Bien sûr! On qualifie aujourd’hui d’appropriation culturelle le simple fait de porter un vêtement ou un bijou issu d’une autre culture que la nôtre… mais seulement si c’est interracial! Si vous rapportez une main de Fatma du Maroc, que vous avez achetée à un artisan local qui souhaitait en faire commerce, ce n’est pas de l’appropriation culturelle. Même chose si vous portez un sac en wax africain issu du commerce équitable. Refuser ce type de métissage, c’est dénier à l’autre le droit d’échanger avec soi d’égal à égal. C’est en effet créer une nouvelle sorte de ségrégation ethnique. Où le plus riche maintient le plus pauvre sous sa domination en refusant de commercer avec lui.
Les réseaux sociaux friands de polémique à tout prix nous poussent-ils justement à vouloir nous montrer tout le temps plus vertueux que l’autre?
Ils permettent en tout cas de dénoncer plus facilement des pillages qui autrefois seraient peut-être passés inaperçus. En revanche, ils véhiculent aussi beaucoup de bêtises! Il faut se méfier de ceux et celles qui brandissent à tout crin l’appropriation culturelle pour démontrer qu’ils ne sont pas racistes. Ce type de raccourci peut s’avérer contre-productif vis-à-vis de la cause que l’on cherche à défendre. Mon fils, qui est quarteron – je suis moi-même métisse -, en a fait l’expérience. Parce qu’il a des origines noires, certains de ses amis estimaient qu’il était le seul de la bande à pouvoir porter un bracelet de perles de couleurs sous prétexte qu’ils pensaient – à tort en plus – qu’il s’agissait d’un bijou massai! De la même manière, je n’ai pas compris ce que l’on reprochait aux jeunes filles blanches qui se faisaient des tresses collées pendant les festivals. Il n’y avait aucune intention de se moquer ni de piller qui que ce soit: pour moi, nous sommes là dans le registre de l’inspiration ou de l’imitation.
La notion même d’appropriation culturelle est née sur les campus américains dans les années 80. Les grilles d’analyse importées d’un pays qui connaît un regain de tensions raciales liées à son histoire peuvent-elles être transposées sans biais dans une Europe qui doit faire face elle aussi à une montée du racisme?
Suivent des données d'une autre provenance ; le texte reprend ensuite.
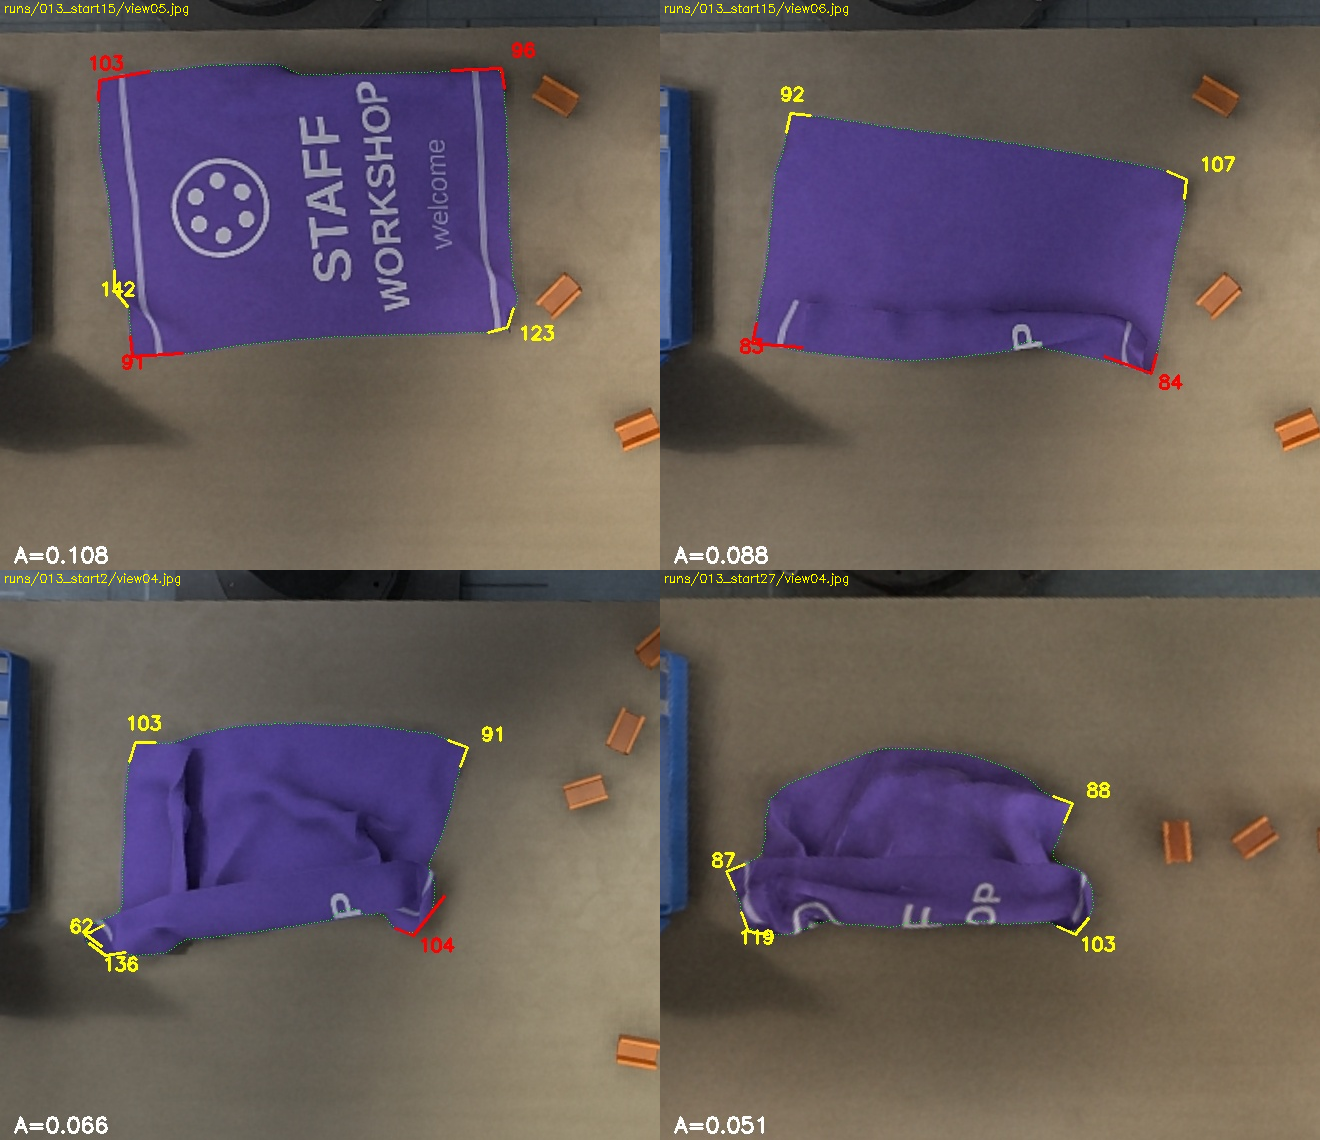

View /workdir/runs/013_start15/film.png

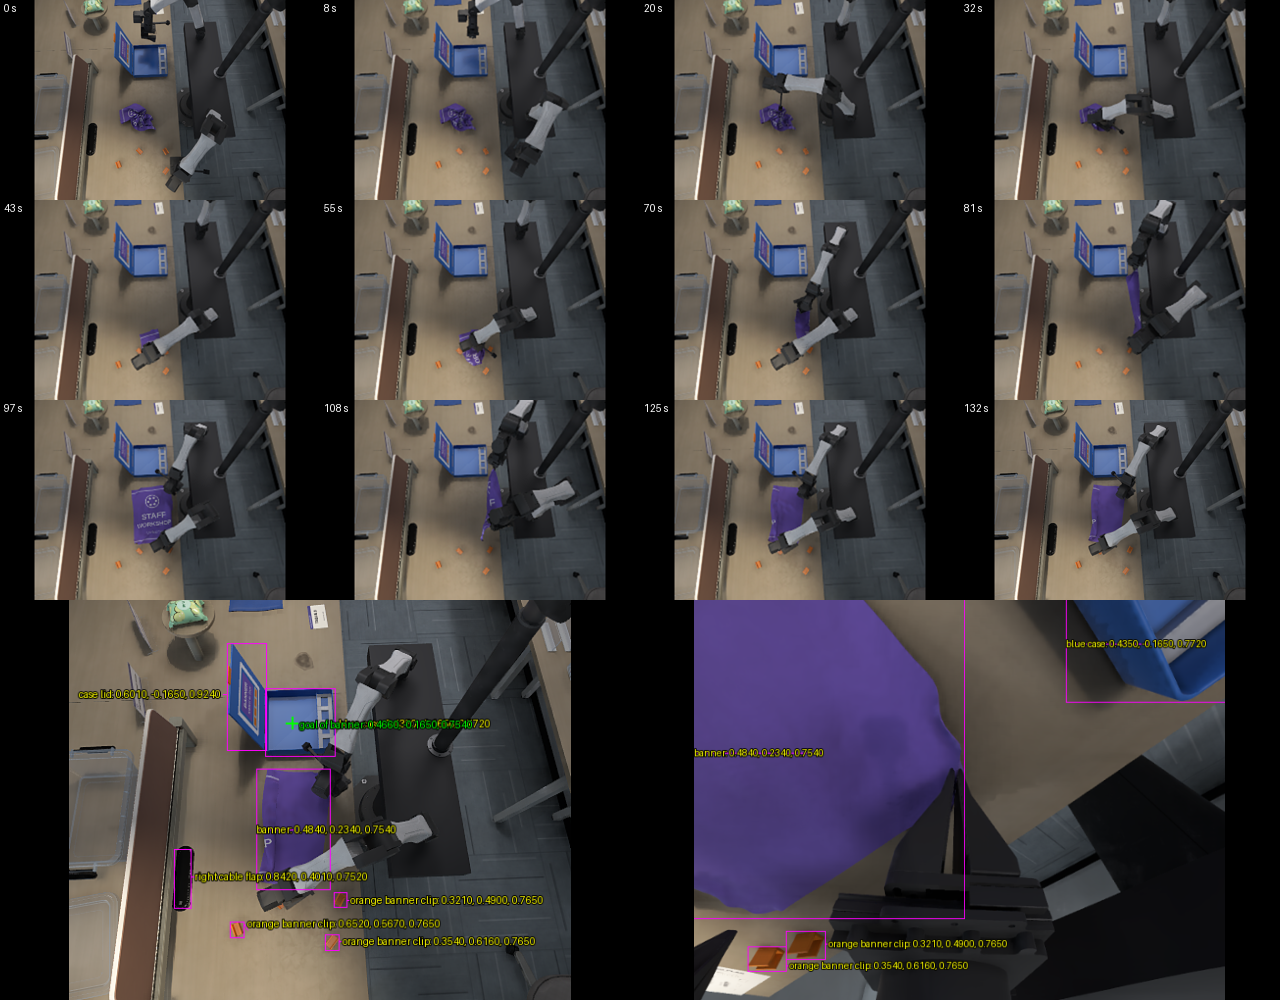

Il existe un malaise propre aux Etats-Unis lié à la manière dont la population blanche a dominé et cherche encore à dominer les Noirs et les Amérindiens. Toutes les indignations se retrouvent sur le même pied et les réels problèmes – comme la violence policière vis-à-vis des Noirs par exemple – risquent de s’en trouver banalisés. N’oublions pas que cela peut aussi arranger certains groupes d’empêcher le métissage. Il faut se méfier de l’interdiction du partage. D’un point de vue anthropologique, une culture ne peut exister en vase clos, sinon elle cesse d’évoluer et elle meurt. L’emprunt et l’imitation participent à sa construction.